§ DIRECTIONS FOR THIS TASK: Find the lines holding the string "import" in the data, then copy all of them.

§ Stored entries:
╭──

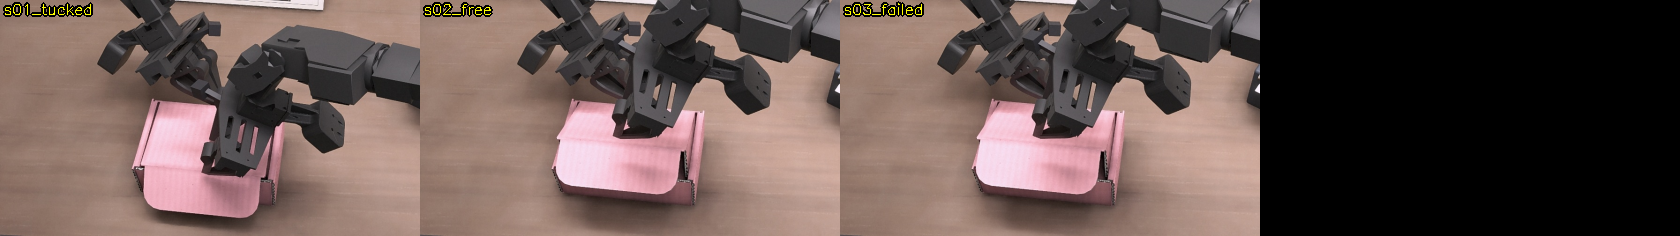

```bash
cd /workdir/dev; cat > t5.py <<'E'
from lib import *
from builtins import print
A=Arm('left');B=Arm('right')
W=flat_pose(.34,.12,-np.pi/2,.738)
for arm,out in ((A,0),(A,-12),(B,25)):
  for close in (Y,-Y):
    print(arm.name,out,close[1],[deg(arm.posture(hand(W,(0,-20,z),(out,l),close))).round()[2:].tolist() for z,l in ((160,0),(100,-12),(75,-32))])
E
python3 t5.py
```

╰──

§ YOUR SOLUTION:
from lib import *
from builtins import print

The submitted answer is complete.